The writer goes on to discuss how this misunderstanding applies in specific instances, including weight loss, and contributes several generally useful suggestions. Not surprisingly, the website is called Lifehack.org. But why bring this up?
Two paths
A change in mental attitude or emotional state can cause behavioral change. A behavioral change can cause a shift in emotional state or mental attitude. Just like bodies, minds are self-healing to a certain extent. When a person makes a major breakthrough that results in a long-term lifestyle change, it triggers other mental and emotional processes, and can even start a chain reaction that goes in a positive direction.

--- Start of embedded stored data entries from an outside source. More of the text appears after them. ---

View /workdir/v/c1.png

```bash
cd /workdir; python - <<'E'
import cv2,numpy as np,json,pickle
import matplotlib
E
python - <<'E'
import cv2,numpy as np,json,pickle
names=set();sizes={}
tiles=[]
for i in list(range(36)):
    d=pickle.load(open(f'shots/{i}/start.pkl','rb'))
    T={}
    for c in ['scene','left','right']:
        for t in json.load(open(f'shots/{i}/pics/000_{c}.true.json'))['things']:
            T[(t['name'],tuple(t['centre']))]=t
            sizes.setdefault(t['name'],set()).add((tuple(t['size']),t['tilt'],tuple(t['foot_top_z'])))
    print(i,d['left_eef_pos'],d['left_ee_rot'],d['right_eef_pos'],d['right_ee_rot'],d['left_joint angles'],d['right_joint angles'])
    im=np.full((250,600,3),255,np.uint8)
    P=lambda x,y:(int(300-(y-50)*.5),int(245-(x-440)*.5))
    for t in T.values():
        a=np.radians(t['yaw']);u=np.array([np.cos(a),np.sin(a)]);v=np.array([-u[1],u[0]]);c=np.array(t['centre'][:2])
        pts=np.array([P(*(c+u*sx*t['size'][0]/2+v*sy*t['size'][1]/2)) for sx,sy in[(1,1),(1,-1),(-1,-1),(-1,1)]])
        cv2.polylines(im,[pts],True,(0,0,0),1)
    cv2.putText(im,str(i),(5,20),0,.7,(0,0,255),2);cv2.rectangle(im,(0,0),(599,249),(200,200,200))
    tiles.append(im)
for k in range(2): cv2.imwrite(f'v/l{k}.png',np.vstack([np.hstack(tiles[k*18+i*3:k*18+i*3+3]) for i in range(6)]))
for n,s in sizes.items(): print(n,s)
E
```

Fortunately, many professionals are equipped to help enable behavioral change. Because people are all different, difficult, and needlessly contrary in many ways, there are very few universal recipes. If medicine has learned anything in the recent past, it is that a one-size-fits-all approach is rarely appropriate. If one technique works for one purpose, for one person, that is a major victory.
Improvement is a process, not an event. Everything does not need to be fixed at once. Given fertile ground, change can become self-perpetuating. That is how people maintain long-term, sustainable weight loss and all-round better health.
Teaching baby steps
Functional medicine is an emerging paradigm that sees the patient as a whole entity, rather than an assemblage of ankles, kidneys, fat cells, teeth, or whatever other part happens to be afflicted by symptoms. Chris Kresser — named one of the 100 most influential figures in the health and fitness field — reminds us that it does not take a psychiatrist or psychologist to effectively employ such techniques as motivational interviewing.
About the states or stages of change in substance abuse, Linda Ray wrote:
Motivational interviewing is a counseling style that involves getting clients to admit they have a problem, why they need to change and how they can best achieve their goals… Changes usually start with baby steps, but at least clients accept the fact that they need to change and are willing to try a few things.
Thanks to certain comedic films, the term “baby steps” receives less respect that it deserves. Kresser reminds readers that “shrinking the change” is a successful technique that can be conveyed to patients by professionals with many different letters after their names.
Licensed clinical social worker and experienced patient Gerri Luce says:
The slower I went, the more likely it was that I processed the meat of the issues that my therapist and I explored and that the substance of the sessions stuck in my head… Patience — and persistence — in tiny doses work best.
Under the subheading “Achieving goals requires taking small steps. Success reinforces success,” Harriet Cabelly breaks down the 10 baby steps involved in taking baby steps, and this is an interesting list.
If you start today, and try one suggestion per day for 10 days, it still won’t even be next month yet! But when 2019 rolls around, you could be very pleasantly surprised. It is possible to reach next New Year somewhere else other than back at Square One.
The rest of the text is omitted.